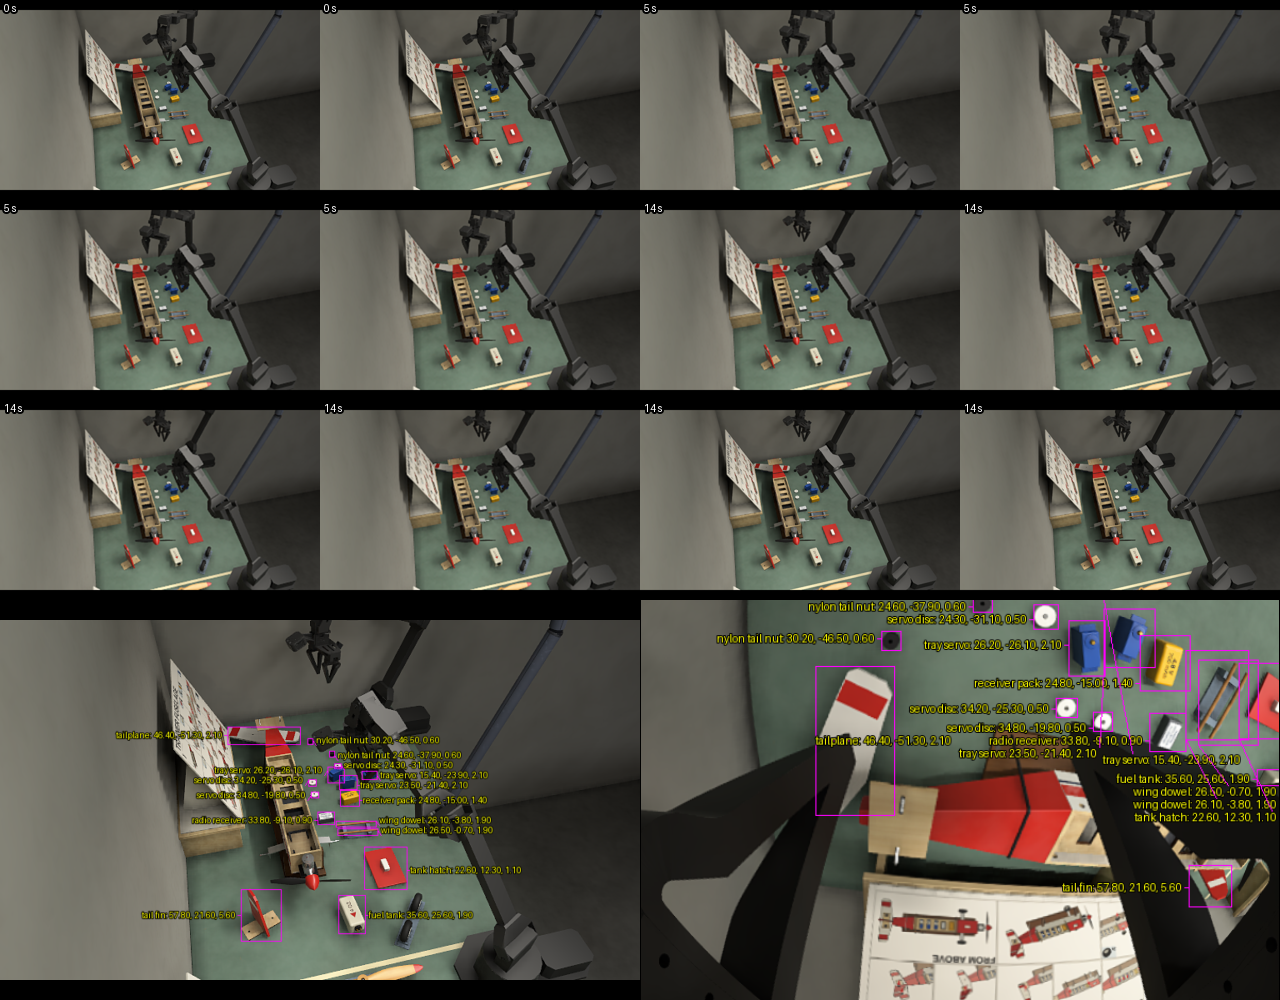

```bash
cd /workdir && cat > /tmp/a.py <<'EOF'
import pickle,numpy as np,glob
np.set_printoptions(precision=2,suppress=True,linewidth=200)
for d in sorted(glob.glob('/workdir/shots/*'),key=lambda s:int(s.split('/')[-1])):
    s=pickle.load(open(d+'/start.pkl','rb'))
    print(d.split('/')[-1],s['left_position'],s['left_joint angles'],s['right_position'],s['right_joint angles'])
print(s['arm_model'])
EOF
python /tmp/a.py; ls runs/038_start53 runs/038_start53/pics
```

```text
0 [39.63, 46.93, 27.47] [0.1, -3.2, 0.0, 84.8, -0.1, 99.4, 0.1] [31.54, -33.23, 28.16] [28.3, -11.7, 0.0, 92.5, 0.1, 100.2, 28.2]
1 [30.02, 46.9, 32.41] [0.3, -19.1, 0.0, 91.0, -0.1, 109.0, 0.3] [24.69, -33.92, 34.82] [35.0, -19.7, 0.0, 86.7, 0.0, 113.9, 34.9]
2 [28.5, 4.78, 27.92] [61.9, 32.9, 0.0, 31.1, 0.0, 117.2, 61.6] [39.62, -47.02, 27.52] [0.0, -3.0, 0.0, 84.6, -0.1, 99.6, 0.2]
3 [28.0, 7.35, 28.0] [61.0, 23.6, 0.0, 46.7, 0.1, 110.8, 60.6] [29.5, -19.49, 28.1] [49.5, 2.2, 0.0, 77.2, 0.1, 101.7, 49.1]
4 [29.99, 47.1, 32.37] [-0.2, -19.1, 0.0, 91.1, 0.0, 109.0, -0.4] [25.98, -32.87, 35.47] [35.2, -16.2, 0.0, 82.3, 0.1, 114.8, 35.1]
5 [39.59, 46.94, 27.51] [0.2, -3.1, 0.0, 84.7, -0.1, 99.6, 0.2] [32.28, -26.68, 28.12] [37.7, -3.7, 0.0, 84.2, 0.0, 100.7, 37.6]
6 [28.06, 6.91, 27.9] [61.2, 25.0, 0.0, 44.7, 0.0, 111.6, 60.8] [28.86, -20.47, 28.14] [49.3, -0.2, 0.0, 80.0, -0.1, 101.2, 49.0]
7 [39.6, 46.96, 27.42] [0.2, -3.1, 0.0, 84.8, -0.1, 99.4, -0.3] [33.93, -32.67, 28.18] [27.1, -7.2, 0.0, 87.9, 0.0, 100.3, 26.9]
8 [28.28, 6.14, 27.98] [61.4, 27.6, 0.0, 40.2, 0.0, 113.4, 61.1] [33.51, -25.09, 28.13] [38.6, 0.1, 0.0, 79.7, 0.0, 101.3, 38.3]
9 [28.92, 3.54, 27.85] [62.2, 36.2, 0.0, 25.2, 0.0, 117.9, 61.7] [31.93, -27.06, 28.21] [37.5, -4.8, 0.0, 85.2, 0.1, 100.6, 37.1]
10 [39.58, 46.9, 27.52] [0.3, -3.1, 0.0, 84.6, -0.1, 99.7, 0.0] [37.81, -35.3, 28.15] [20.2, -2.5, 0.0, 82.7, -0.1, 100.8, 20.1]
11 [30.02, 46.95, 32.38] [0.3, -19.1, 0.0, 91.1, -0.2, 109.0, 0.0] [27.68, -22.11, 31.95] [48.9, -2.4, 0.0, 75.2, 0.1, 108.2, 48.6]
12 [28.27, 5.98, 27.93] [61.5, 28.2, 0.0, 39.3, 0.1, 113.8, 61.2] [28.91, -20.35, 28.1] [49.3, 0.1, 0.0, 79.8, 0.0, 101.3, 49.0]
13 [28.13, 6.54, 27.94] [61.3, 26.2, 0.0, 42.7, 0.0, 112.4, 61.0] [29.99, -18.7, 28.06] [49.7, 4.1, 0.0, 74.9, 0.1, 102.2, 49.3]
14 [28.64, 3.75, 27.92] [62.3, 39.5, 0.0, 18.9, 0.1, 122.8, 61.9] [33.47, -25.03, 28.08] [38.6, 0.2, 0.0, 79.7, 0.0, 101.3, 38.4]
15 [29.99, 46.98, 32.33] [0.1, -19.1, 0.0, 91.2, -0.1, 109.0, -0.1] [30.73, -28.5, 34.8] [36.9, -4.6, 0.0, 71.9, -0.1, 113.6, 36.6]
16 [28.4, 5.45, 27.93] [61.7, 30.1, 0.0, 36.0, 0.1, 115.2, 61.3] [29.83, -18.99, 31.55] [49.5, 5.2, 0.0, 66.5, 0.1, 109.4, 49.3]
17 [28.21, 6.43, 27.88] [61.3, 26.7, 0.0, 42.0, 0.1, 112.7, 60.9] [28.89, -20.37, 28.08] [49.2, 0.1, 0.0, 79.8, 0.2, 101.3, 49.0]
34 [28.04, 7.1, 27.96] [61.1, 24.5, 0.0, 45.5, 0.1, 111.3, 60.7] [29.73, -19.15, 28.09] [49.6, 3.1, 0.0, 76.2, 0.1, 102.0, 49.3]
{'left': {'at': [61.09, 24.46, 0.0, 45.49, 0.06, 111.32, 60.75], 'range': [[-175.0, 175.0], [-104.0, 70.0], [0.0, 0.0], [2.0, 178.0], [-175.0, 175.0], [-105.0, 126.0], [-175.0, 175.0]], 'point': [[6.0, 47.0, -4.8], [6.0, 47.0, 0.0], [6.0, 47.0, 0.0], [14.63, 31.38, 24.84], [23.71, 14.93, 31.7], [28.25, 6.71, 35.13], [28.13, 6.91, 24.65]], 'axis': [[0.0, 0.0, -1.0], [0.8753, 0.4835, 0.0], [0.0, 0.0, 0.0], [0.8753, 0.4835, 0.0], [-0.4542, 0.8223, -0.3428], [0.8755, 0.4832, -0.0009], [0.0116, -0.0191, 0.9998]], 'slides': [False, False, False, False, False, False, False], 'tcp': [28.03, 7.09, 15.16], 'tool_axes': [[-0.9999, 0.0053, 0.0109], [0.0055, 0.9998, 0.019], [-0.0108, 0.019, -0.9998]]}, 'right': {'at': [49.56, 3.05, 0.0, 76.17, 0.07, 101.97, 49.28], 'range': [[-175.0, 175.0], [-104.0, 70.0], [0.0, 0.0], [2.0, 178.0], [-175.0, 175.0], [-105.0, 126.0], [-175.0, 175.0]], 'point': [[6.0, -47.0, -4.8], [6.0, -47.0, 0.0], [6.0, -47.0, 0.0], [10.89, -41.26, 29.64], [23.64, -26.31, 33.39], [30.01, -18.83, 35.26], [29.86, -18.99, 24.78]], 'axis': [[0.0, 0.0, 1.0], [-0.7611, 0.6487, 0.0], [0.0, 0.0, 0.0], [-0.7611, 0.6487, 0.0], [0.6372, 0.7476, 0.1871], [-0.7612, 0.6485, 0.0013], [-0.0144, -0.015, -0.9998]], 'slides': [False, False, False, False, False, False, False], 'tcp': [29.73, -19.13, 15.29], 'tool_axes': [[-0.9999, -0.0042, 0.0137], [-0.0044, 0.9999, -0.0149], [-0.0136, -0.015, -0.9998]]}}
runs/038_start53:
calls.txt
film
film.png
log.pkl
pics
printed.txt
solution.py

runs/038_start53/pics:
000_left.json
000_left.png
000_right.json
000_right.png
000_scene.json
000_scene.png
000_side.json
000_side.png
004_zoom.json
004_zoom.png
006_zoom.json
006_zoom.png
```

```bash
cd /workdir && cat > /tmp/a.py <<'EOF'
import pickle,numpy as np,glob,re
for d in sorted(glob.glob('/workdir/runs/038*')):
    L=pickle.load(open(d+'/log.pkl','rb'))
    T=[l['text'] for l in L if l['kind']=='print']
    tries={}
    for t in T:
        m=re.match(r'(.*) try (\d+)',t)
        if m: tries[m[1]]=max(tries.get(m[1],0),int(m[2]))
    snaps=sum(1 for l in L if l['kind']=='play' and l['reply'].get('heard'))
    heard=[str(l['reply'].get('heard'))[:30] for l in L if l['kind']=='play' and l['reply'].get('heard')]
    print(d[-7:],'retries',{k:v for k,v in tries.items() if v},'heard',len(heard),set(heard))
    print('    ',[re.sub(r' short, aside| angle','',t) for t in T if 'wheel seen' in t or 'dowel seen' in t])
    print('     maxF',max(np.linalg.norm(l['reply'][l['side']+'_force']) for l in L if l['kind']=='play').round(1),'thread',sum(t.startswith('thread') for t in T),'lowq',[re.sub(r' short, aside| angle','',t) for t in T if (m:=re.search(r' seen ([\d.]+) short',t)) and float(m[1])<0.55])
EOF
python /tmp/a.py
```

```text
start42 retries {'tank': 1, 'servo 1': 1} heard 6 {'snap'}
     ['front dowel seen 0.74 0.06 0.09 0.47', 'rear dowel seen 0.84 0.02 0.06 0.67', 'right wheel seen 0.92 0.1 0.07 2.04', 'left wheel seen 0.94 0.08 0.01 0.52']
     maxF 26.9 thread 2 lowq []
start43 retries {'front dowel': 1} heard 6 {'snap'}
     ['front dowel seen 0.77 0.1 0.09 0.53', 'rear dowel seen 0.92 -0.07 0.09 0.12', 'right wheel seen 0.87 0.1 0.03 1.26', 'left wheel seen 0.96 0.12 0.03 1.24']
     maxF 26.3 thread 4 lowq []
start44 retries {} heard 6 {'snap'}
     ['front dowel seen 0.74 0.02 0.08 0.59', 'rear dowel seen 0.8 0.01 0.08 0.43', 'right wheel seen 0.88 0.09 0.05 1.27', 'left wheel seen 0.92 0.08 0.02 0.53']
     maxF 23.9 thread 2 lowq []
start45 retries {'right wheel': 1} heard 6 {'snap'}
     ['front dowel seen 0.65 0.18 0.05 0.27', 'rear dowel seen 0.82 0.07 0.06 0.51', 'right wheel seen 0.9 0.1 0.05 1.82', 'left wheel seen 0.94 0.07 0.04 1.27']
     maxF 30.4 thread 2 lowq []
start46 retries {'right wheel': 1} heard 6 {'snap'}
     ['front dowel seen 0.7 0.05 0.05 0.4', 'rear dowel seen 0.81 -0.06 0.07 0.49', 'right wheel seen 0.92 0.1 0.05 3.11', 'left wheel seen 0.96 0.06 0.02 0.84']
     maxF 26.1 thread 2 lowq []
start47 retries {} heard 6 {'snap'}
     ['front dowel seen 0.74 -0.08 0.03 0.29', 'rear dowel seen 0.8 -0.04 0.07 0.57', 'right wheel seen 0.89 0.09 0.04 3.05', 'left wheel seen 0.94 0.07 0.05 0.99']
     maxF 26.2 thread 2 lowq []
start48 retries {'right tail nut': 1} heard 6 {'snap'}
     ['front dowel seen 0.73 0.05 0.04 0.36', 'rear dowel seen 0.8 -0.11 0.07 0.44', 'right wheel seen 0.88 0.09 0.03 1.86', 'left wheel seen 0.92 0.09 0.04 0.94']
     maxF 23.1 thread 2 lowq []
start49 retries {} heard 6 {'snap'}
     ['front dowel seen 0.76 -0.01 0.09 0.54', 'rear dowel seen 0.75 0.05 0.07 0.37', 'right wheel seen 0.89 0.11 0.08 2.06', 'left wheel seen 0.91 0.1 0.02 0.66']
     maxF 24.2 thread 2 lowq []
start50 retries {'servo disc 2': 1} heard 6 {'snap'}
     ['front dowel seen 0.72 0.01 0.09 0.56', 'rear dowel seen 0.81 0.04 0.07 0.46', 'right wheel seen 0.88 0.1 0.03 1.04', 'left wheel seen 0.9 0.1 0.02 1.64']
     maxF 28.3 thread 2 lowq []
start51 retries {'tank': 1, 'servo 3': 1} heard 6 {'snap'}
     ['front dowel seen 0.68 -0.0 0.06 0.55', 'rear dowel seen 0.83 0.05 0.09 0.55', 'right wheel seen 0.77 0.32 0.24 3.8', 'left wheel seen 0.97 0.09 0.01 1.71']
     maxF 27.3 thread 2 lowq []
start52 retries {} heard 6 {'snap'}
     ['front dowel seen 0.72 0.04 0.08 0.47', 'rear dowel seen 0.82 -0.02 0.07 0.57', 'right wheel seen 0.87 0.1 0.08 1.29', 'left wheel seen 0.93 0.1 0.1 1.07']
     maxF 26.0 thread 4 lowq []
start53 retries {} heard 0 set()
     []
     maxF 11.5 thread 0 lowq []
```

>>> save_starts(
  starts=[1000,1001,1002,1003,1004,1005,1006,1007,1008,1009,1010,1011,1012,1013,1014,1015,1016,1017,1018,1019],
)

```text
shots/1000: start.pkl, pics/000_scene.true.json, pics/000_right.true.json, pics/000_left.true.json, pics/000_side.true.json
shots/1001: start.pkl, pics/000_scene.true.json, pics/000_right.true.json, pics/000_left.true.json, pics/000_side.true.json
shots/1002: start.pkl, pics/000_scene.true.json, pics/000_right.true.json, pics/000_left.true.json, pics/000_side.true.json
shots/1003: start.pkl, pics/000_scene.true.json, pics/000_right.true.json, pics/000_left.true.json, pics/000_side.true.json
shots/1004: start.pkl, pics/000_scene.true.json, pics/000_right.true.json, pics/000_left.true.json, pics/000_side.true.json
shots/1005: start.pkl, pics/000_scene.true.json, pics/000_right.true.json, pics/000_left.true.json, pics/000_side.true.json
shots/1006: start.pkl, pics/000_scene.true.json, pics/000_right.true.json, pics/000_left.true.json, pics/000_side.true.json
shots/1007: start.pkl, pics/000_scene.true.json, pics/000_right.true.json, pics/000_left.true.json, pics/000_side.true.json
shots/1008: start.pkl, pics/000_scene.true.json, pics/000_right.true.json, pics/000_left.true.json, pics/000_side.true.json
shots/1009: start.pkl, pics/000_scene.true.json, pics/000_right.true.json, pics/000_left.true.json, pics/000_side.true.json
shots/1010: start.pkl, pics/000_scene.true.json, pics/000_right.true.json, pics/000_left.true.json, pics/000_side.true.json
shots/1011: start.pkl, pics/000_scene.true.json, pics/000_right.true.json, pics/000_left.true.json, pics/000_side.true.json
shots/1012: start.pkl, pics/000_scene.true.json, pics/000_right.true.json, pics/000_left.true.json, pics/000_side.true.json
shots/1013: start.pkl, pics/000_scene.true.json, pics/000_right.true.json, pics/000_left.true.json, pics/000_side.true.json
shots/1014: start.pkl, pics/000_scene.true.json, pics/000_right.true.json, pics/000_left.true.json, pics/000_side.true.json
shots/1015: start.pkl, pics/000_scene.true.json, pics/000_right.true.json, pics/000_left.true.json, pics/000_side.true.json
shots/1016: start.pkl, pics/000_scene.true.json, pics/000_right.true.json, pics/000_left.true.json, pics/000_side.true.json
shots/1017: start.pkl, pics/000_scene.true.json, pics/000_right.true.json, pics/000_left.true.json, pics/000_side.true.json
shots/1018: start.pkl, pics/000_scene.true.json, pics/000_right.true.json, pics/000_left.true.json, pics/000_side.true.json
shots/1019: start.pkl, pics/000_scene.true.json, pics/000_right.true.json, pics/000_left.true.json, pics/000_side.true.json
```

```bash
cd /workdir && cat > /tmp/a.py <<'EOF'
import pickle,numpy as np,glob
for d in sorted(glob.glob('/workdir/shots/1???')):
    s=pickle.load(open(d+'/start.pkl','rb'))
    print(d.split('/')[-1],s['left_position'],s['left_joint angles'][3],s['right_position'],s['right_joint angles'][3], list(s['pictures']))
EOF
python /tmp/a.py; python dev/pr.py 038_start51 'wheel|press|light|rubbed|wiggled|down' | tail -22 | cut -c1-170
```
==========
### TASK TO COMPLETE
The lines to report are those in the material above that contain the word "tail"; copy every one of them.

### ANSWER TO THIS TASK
start48 retries {'right tail nut': 1} heard 6 {'snap'}
python /tmp/a.py; python dev/pr.py 038_start51 'wheel|press|light|rubbed|wiggled|down' | tail -22 | cut -c1-170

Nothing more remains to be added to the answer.